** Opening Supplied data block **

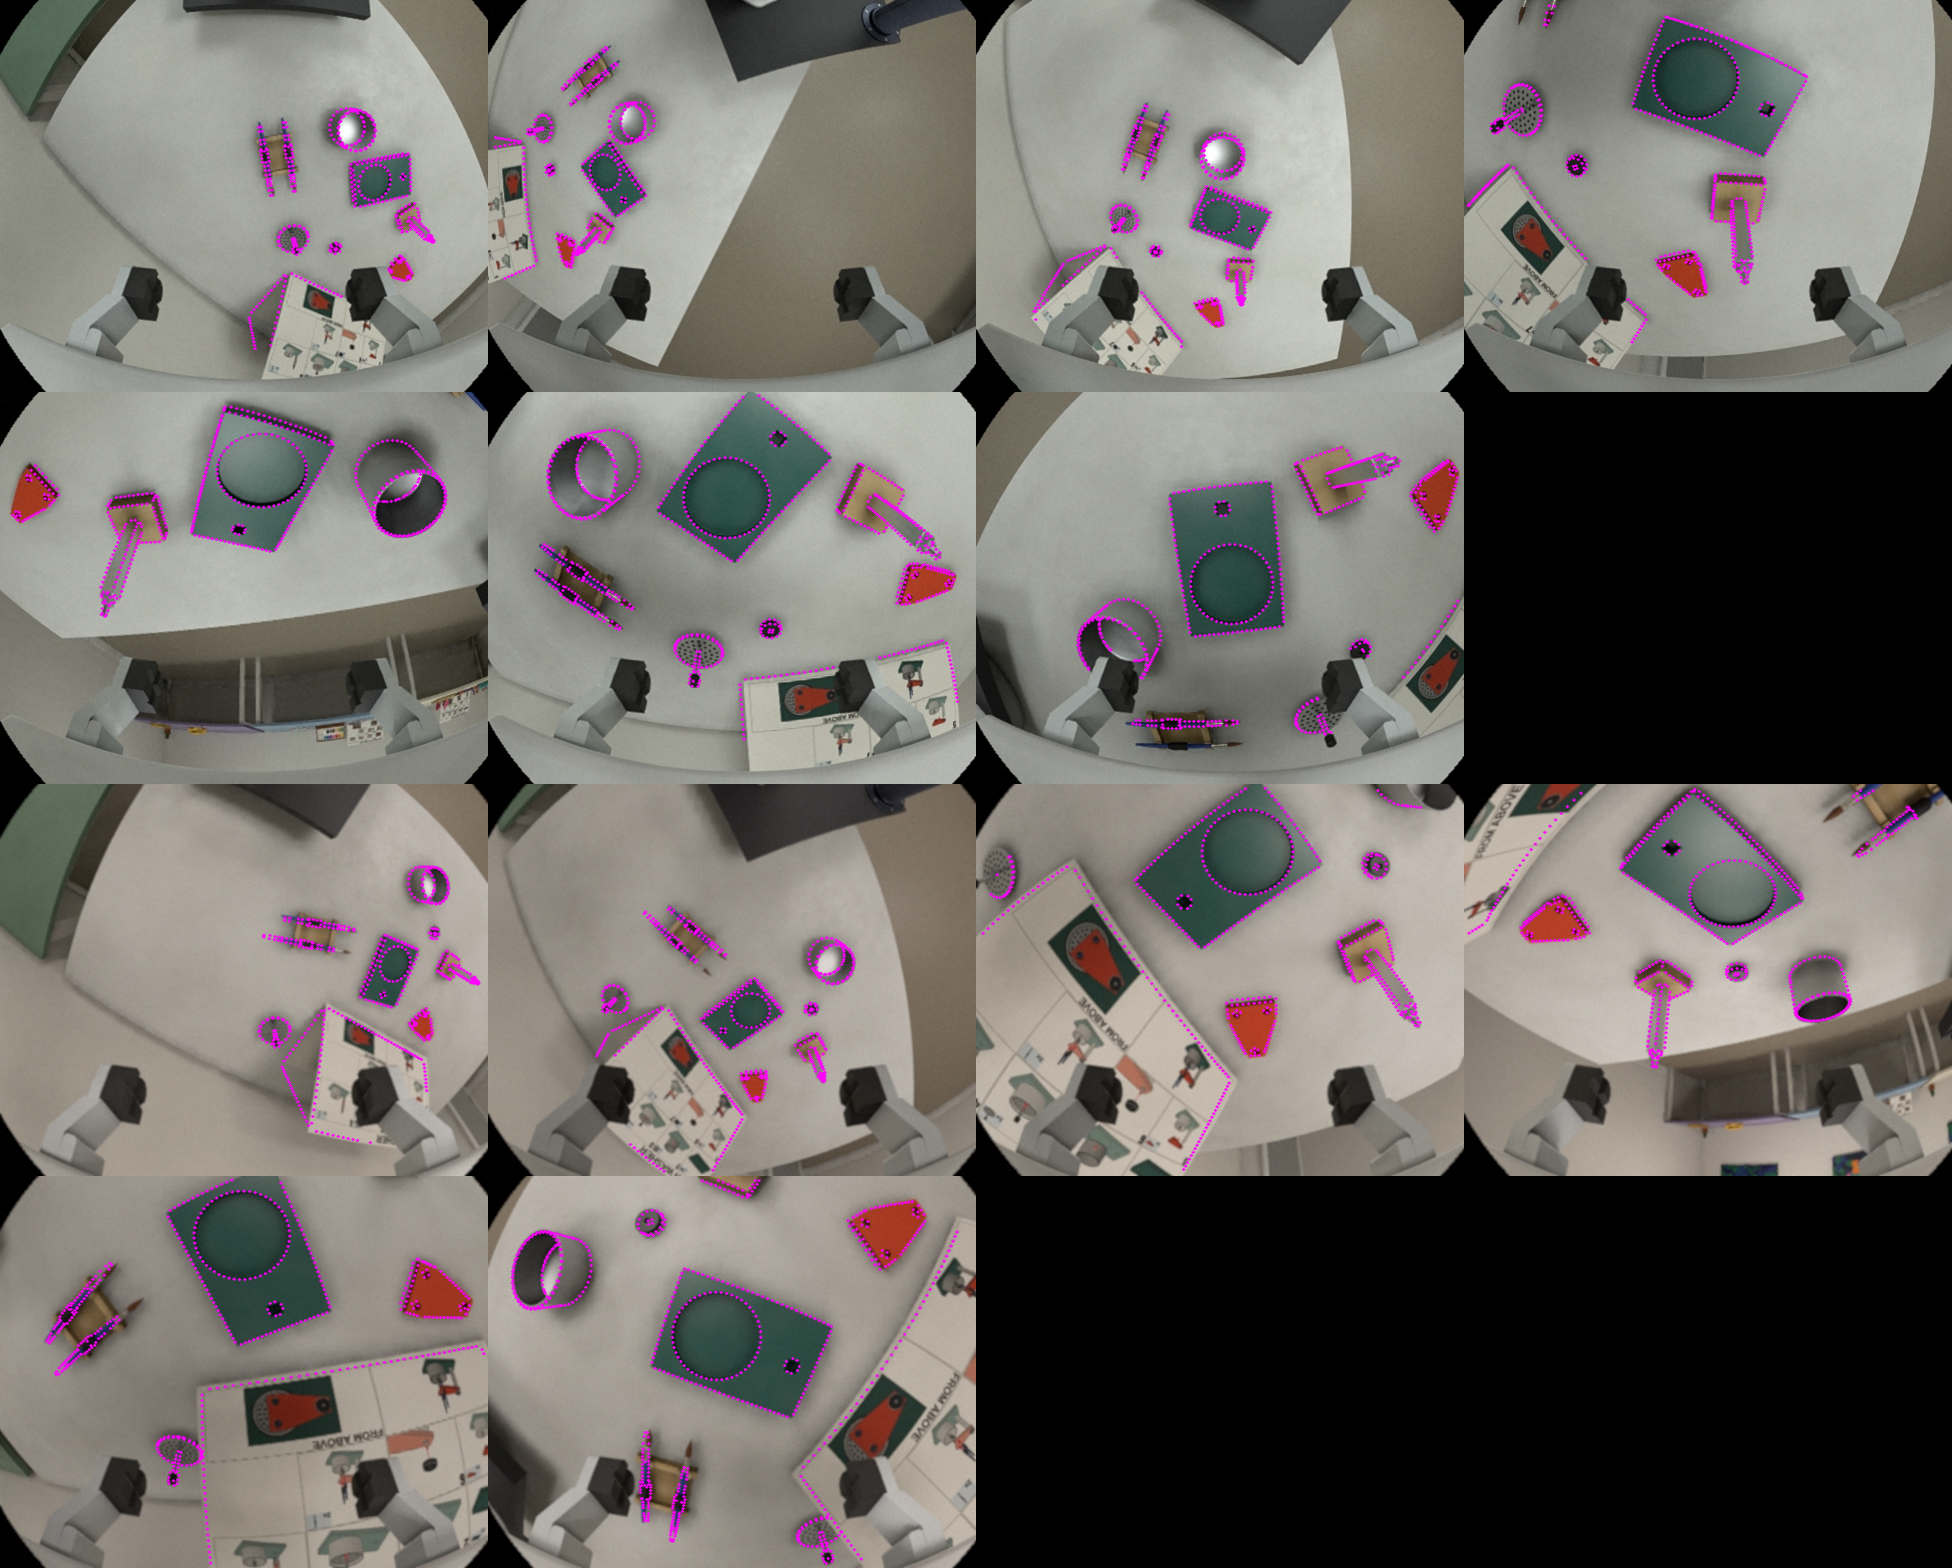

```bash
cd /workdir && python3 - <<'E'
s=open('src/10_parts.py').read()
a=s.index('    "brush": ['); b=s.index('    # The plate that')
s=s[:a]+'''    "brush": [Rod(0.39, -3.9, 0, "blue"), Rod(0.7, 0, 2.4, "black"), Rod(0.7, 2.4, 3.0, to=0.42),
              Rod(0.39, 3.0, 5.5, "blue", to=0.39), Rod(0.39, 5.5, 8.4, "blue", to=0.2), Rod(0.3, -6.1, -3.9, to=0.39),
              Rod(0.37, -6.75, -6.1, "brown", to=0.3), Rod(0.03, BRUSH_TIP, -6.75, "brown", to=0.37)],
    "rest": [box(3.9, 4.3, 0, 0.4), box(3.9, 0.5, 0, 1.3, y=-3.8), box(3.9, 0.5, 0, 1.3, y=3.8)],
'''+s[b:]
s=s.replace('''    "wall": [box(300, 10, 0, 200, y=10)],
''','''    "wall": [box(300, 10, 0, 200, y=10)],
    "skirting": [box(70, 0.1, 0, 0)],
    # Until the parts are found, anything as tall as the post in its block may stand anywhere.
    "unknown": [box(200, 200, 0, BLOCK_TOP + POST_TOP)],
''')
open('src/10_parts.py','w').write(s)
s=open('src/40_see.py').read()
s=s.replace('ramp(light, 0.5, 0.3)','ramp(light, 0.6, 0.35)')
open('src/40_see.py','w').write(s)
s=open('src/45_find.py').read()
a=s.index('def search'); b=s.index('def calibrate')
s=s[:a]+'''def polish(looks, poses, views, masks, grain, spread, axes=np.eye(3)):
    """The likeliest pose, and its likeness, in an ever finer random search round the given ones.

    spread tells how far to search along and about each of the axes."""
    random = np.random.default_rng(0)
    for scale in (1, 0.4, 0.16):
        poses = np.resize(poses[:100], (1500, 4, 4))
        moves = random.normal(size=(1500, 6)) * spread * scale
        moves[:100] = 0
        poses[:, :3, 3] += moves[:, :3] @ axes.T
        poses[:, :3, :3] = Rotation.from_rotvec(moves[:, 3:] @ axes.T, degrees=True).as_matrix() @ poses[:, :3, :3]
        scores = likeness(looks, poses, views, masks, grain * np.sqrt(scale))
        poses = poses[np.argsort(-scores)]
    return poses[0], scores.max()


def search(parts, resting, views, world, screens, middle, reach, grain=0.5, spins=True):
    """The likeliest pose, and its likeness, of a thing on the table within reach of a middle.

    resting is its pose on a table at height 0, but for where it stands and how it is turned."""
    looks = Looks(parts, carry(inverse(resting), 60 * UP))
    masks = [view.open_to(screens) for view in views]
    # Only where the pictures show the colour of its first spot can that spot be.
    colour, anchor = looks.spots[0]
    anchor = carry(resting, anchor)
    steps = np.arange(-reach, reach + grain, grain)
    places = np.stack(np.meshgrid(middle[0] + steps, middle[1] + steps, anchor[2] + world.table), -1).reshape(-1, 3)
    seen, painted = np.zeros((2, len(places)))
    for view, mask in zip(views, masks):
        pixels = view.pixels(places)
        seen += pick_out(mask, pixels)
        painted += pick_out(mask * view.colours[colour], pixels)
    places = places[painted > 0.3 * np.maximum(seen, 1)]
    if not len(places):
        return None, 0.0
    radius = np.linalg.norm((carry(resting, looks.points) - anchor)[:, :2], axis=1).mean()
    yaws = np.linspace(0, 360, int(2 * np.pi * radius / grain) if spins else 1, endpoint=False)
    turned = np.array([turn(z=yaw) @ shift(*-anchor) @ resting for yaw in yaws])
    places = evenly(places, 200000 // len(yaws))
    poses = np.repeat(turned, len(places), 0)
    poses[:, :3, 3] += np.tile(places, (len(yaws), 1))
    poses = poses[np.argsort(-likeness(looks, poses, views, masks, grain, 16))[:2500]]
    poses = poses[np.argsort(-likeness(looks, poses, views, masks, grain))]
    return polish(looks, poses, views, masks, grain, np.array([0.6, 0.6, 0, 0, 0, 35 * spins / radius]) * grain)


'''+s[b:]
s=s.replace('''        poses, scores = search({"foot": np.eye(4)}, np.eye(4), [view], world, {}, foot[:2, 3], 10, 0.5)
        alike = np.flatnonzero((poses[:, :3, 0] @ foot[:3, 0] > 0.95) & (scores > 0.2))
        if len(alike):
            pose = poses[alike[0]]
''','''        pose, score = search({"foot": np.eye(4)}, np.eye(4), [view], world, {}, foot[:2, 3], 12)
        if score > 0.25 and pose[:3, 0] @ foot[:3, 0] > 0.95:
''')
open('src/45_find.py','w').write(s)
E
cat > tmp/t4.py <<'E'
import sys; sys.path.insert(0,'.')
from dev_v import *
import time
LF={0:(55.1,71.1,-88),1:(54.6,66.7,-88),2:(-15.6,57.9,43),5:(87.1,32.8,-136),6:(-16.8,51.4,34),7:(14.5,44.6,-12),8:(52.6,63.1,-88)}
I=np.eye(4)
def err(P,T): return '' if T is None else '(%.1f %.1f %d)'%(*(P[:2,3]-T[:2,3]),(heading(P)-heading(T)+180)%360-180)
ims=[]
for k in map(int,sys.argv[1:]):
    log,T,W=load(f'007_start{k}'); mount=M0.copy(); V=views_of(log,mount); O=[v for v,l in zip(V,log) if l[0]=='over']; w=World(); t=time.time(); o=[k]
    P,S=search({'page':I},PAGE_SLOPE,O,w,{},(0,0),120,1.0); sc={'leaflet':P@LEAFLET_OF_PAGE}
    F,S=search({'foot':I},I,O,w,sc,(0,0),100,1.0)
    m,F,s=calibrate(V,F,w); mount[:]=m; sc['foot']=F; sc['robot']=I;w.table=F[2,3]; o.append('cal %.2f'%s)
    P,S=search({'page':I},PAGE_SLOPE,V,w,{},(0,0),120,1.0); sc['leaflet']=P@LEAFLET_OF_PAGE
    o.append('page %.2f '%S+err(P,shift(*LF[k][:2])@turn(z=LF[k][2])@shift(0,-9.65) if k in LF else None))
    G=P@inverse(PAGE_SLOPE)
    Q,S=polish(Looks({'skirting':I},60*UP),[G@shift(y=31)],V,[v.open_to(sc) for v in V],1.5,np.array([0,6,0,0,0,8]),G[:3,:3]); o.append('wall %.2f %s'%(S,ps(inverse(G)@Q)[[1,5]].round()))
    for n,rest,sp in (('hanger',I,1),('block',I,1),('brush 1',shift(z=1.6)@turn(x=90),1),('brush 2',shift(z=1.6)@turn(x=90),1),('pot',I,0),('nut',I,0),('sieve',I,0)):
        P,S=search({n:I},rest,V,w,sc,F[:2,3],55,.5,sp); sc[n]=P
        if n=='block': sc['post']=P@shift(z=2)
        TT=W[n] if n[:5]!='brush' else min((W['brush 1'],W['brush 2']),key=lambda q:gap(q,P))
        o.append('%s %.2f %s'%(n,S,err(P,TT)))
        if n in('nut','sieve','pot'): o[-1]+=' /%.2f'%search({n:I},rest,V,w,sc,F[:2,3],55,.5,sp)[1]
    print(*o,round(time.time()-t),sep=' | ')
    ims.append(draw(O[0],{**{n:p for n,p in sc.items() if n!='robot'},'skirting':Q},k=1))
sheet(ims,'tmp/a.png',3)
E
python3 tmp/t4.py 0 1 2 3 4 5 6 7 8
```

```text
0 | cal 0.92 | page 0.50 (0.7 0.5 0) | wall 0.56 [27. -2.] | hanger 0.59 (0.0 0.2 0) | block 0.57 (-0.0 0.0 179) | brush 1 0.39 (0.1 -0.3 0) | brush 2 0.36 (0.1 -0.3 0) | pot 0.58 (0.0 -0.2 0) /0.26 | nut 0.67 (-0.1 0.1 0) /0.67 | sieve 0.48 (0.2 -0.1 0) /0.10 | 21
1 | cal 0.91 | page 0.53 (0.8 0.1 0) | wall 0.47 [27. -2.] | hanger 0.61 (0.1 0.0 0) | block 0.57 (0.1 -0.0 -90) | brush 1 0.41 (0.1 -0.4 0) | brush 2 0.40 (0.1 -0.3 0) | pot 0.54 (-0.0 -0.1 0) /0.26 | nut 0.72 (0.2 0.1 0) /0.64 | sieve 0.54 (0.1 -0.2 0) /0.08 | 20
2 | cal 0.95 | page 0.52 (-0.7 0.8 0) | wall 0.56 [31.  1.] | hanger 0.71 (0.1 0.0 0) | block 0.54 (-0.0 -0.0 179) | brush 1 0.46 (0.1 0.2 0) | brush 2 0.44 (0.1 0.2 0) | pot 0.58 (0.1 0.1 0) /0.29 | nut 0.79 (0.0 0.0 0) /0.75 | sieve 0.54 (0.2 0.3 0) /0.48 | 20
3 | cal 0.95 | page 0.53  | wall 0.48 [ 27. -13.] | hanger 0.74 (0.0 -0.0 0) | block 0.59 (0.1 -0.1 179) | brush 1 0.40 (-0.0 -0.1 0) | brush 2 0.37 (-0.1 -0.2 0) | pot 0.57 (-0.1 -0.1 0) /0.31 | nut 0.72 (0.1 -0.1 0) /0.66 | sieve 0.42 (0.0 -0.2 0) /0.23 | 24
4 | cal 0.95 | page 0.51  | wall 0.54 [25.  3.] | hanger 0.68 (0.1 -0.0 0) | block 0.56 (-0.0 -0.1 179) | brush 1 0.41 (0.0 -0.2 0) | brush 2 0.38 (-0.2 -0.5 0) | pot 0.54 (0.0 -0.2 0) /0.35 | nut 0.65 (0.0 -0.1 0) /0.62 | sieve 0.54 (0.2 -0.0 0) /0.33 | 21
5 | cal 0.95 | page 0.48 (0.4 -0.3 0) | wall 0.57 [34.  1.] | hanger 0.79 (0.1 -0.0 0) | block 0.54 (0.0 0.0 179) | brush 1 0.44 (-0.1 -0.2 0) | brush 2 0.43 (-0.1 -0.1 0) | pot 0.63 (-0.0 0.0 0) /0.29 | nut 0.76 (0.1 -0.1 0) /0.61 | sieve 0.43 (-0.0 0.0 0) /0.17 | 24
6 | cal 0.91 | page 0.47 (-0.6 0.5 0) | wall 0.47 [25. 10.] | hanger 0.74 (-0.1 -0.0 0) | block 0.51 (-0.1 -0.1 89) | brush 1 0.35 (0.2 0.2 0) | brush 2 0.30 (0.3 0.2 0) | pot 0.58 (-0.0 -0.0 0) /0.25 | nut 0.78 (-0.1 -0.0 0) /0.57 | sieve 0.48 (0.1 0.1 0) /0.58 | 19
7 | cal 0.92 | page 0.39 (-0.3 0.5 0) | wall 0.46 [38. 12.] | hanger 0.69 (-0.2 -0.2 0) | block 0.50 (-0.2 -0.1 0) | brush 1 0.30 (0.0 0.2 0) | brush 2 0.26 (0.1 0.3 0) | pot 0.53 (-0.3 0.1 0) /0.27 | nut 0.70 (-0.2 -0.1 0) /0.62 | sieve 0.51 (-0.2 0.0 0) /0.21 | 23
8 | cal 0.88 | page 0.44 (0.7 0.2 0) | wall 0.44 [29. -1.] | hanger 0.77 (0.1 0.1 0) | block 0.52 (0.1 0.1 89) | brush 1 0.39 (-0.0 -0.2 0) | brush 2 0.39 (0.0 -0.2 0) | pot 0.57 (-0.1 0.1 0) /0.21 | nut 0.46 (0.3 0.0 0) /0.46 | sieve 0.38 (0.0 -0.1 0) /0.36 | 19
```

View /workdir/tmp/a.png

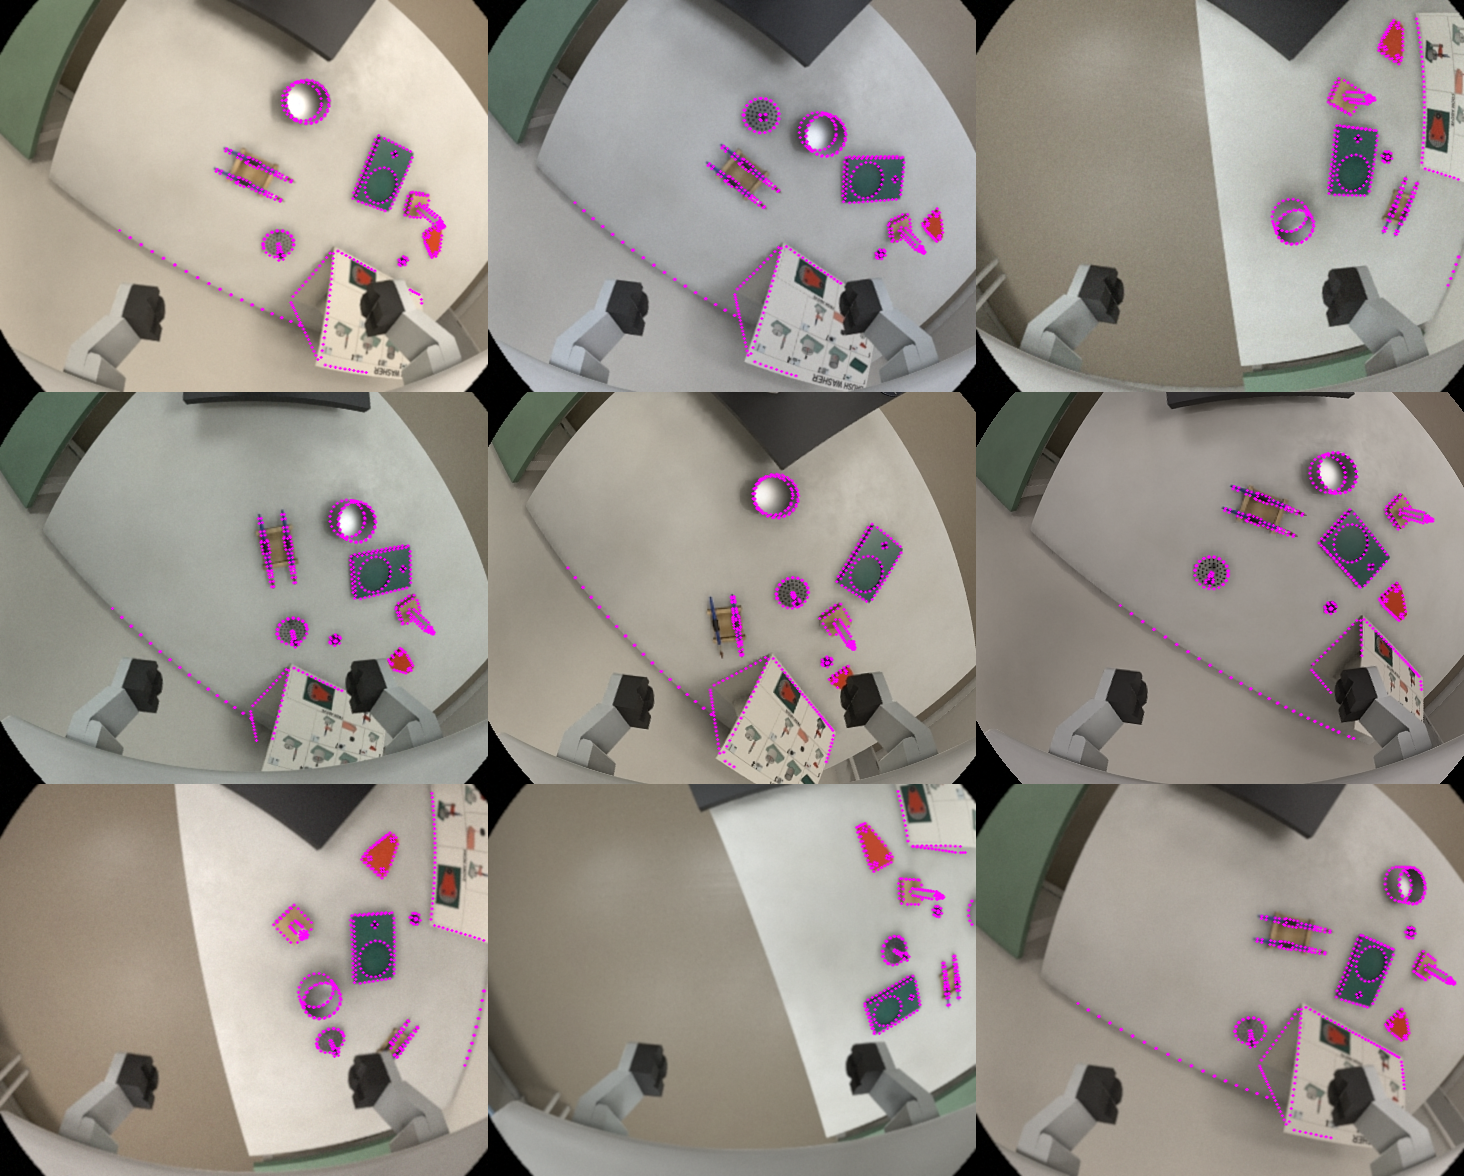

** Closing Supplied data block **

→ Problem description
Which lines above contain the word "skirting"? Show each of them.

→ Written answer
    "skirting": [box(70, 0.1, 0, 0)],
    Q,S=polish(Looks({'skirting':I},60*UP),[G@shift(y=31)],V,[v.open_to(sc) for v in V],1.5,np.array([0,6,0,0,0,8]),G[:3,:3]); o.append('wall %.2f %s'%(S,ps(inverse(G)@Q)[[1,5]].round()))
    ims.append(draw(O[0],{**{n:p for n,p in sc.items() if n!='robot'},'skirting':Q},k=1))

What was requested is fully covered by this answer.